Distributed computing has moved activities that were once peripheral, social motivations, cooperation - to the core of this new economy - an economy that is based on social rather than financial motivations.

How does this work? He uses the example of "Stolen Honor" to show how blogosphere, self-organized networked public sphere changed policy of partisan controlled media channels.

May 14, 2007

Another Good One from unmediated: Why Do Video Platforms Fail?

unmediated posted an article from dembot, which reads like a "where are they now?" VH1 special of online video...

TOP TEN REASONS WHY VIDEO PLATFORMS FAIL:

1. Insubstantial library of content
2. Poor bit rates
3. Lack of innovation (clone platform)
4. No share in content ownership rights
5. No exclusivity of content distribution
6. Lack of spark/spirit for a centralized community
7. Need for users to d/l proprietary software
8. Awkward interface design
9. Overly excessive emphasis on rights protection
10. Lack of technological foresight & audience expectations

The rest of the article is worth reading too.

May 11, 2007

Web 2.0 still in its infancy

David Pogue wrote a blog entry this week entitled Asking the Crowd to Spread the News in which he muses about all the useful and more pro-active things that Web 2.0 applications could be used for beyond just entertainment (YouTube) and buying 'collectors items' (eBay), etc. Its further endorsement that the time is now for the Hub and other projects like it:

A Web 2.0 site doesn’t really take off until the public anoints a de facto “main” one in a category, at which it becomes self-fulfilling. For example, there are other auction sites, but most people still go to eBay; there are other video sites, but YouTube is the big kahuna. And how that anointing happens is a mysterious thing, having to do with buzz, timing and software design.

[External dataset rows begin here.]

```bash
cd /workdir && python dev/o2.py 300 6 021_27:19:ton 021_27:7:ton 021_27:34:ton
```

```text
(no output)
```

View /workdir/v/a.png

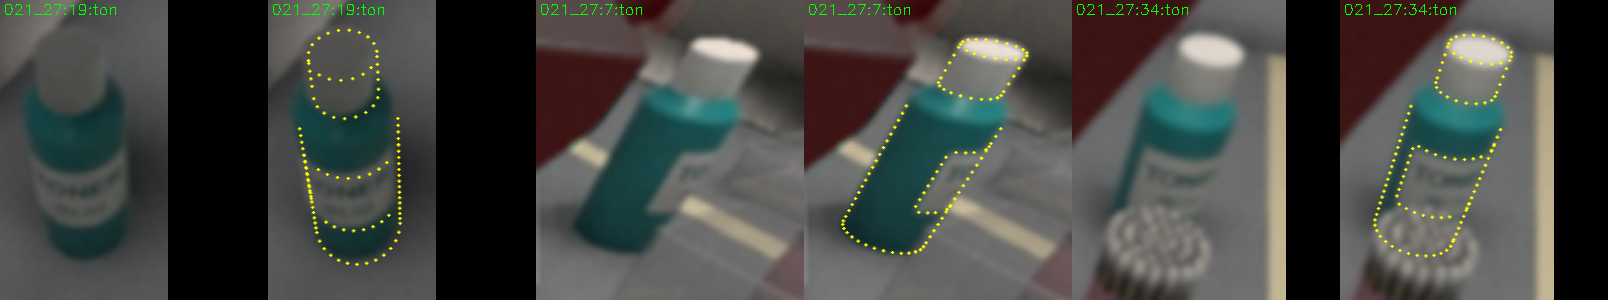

But the bottom line is that Web 2.0 is still in its infancy. There are so many other ways that we could save time, money, hassle — if only we had the right information from other people like us.

Get started, entrepreneurs. You’re living in an exciting time.

May 03, 2007

Does The Number have a lesson for human rights activists?

Our good friend Ethan has done it again, drawing the connection between a recent viral meme, anti-censorship, and human rights in an article on World Changing.

A 16 digit number used as a key to decrypt HD-DVDs became the center of an online revolt against internet censorship yesterday, when it was posted on several blogs, and attempts to stop its proliferation only led to increased popularity.

My interest in the situation has less to do with DVD hacking and more to do with the question of how sensitive information can spread on the Internet. The spread of the number is something of a perfect storm. Many of the techno-libertarians who populate sites like Digg have no great sympathy for digital rights management or the DMCA. The clandestine information - a 16 digit number - is really small, and can be spread through numerous different methods. (As cryptographers have observed, it’s much easier to stop the spread of the video files, which are gigabytes in size, that targeting less that a kilobyte of information…)

Guess video will still be a problem for the foreseeable future.